Every pregnancy is different

Jay Dee

Every pregnancy is different

Oct 16, 2014

I’ve been keeping a secret from you.  It wasn’t intentional…it just hasn’t really come up.  But we’re at about the half-way mark now, and if I don’t say anything…it’s going to start getting awkward I think.  We’re having another baby boy!  For those who aren’t

EveryPregnancyIsDifferentI’ve been keeping a secret from you.  It wasn’t intentional…it just hasn’t really come up.  But we’re at about the half-way mark now, and if I don’t say anything…it’s going to start getting awkward I think.  We’re having another baby boy!  For those who aren’t keeping count, this is #5.  I know, I know, we’re insane by cultural standards.  We’re way over our 2.1 quota, but we take Genesis 1:28 seriously…plus…we like sex…and as I’ve said before, I have an irrational fear of permanent birth control measures.  As such, the next few months may be a little bit more “pregnancy and birthing” themed than usual…because…well…it’s our blog, and that’s what we’re going through, and I think we may have a few things we can share, and I’m curious about other people’s experiences, so that means surveys about pregnancies most likely.

Having survived four previous pregnancies and planning to survive this (last?) one with our marriage not only intact, but still growing, I thought I’d share something I’ve learned.

Every pregnancy is different

Now, don’t get me wrong, there are similarities between pregnancies, quite a few in fact.  Tiredness is generally expected, morning sickness is fairly prevalent, aches, pains, shortness of breath are all part and parcel of the process, and generally the husband feels a little…unappreciated…during the entire process.  Your wife is focused on the new baby, your family and the community is focused on your wife and generally we’re sort of treated as a sperm donor and financial support.  I’ve learned to accept and understand this phenomenon, and Christina, my wife, is amazing at trying to balance this, but with new expecting fathers and inexperienced expecting mothers, it can be a bit depressing for the husband. I do wonder, I went on some anti-depressants about 6 months after the last baby was born and i’m still taking them through the pregnancy. I don’t know what kind of affect it has on how “hormonal” I’ve been.

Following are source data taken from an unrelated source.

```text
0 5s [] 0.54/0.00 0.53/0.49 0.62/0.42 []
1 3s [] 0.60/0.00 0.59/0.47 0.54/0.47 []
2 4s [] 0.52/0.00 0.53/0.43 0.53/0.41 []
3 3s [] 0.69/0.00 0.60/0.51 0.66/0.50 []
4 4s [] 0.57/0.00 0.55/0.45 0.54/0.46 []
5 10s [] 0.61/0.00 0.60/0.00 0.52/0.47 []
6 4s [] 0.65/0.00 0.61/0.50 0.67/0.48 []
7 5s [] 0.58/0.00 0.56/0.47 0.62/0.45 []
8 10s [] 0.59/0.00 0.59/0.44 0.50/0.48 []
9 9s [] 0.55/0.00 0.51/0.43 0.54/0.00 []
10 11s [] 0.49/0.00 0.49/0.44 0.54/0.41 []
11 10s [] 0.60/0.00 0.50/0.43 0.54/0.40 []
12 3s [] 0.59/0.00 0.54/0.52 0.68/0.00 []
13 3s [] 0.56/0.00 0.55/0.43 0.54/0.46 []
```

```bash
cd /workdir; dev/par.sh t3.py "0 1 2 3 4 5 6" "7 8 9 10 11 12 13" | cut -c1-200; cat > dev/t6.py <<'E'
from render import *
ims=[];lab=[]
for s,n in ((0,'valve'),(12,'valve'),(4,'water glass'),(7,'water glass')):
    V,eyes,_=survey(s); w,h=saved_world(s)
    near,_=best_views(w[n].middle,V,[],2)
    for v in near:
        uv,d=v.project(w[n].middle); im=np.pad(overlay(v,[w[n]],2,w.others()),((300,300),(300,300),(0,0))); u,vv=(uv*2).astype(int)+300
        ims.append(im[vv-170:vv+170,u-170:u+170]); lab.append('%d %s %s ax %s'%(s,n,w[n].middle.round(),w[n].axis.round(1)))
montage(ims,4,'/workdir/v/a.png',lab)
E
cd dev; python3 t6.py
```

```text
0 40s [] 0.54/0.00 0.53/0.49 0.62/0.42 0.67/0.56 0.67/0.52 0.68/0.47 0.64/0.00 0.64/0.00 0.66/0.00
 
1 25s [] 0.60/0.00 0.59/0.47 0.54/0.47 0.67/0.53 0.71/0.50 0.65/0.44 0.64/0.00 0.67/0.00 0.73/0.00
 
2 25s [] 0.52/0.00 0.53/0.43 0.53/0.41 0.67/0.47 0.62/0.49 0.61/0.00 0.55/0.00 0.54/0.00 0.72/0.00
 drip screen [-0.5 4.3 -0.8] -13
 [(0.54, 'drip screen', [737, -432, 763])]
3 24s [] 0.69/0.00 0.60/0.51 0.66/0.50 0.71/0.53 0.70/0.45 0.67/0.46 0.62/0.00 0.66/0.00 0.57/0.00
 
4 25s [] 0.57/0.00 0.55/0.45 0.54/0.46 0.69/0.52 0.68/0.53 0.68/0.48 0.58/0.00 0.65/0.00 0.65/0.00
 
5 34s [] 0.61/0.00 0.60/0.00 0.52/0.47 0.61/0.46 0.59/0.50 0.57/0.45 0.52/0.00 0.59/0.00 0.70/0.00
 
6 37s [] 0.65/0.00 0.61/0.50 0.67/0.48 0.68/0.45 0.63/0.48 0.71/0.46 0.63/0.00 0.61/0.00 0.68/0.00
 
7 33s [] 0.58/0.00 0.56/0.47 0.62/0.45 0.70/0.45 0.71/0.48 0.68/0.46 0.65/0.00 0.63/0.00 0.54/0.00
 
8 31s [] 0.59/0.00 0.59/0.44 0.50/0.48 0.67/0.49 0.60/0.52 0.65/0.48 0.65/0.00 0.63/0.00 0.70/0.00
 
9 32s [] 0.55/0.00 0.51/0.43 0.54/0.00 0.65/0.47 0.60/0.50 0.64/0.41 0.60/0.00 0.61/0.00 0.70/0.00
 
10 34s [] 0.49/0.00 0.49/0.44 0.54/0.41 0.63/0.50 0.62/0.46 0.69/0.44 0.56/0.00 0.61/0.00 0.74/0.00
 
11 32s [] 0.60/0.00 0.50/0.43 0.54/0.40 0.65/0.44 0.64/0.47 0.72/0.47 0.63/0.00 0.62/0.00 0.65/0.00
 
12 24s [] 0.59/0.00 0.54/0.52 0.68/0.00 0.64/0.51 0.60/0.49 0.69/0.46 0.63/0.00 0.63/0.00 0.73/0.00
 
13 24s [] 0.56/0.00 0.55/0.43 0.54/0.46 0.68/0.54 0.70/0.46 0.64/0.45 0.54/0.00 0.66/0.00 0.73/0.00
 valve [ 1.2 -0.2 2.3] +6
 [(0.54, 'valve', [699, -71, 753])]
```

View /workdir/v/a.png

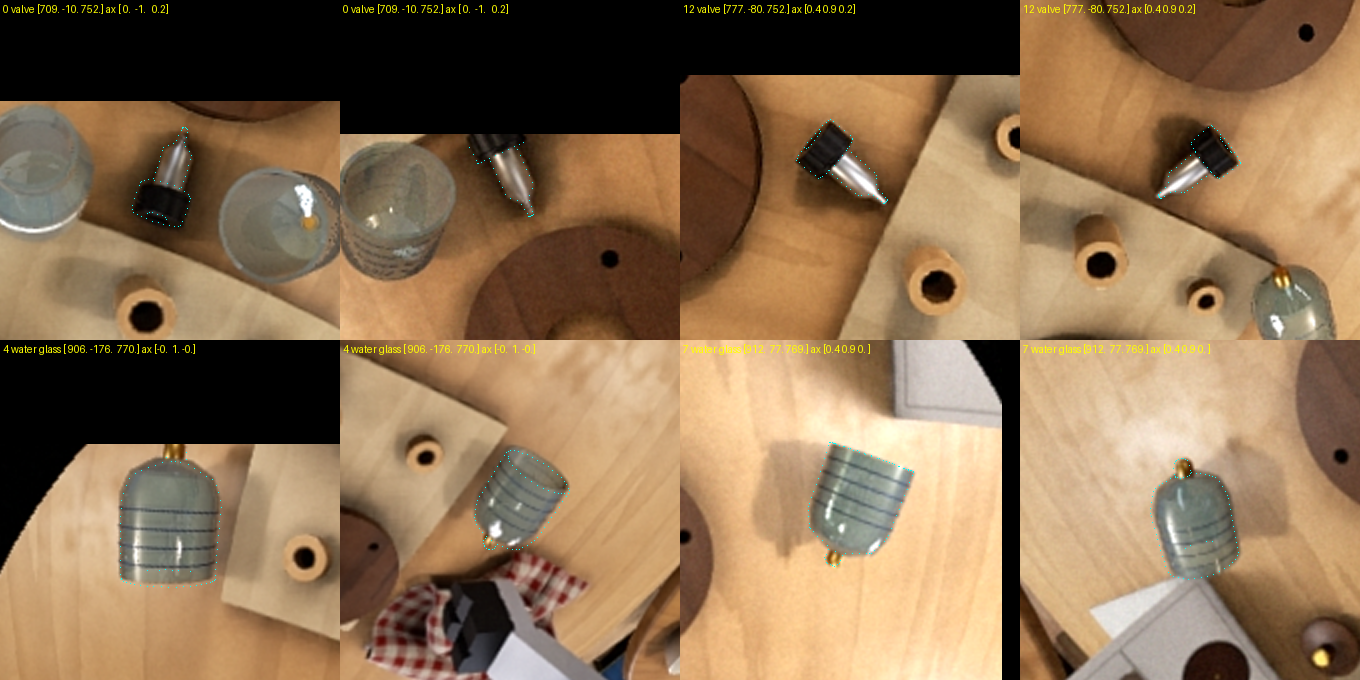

Sorry, sort of got sidetracked there, but I feel bad for new husbands who don’t have the support and experience to balance the massive shift that this brings.

Back to the point: but there are some things that can change during every pregnancy, and I don’t think people are aware of this all the time.  I’ve heard too many young husbands say they dread their wife getting pregnant (as much as they want more children), because of the chaos the last pregnancy was.  I want you to know that there is no guarantee that this one will be the same.  I do feel bad for the past Jay who didn’t get shown the appreciation or given the attention he deserved in the first 2 pregnancies, it got a little better with the 3 and better again with the 4th, but those first 2 were at a rocky point in our lives and his needs got pushed to the back burner.

Emotions during pregnancy

During pregnancy, hormones are going all over the place, some down, most of them up, and this leads to a lot of emotional…variety.  Moods can change by the trimester, by the week, by the day, the hour, or the minute (occasionally by the second).  And it’s not only because of hormones.  I find this … variety … to be more varied in new mothers, and I think it has to do with the additional strain of not really knowing what to expect when you’re expecting…despite having read the book.  Experienced mothers tend to be more stable, because, while pregnancy is still a strain, it’s a known factor.  My wife, now, will recognize that her shift in mood is not “normal” (by non-pregnancy standards) and works hard to counteract these swings.  Actually, she’s quite good at it.  I can’t really say she’s been very “emotional” this pregnancy so far.  Oh, don’t get me wrong, we’ve had a night or two of her being upset because something got blown out of proportion, I mean, you can’t ignore hormones entirely, but it’s nothing like the earlier pregnancies.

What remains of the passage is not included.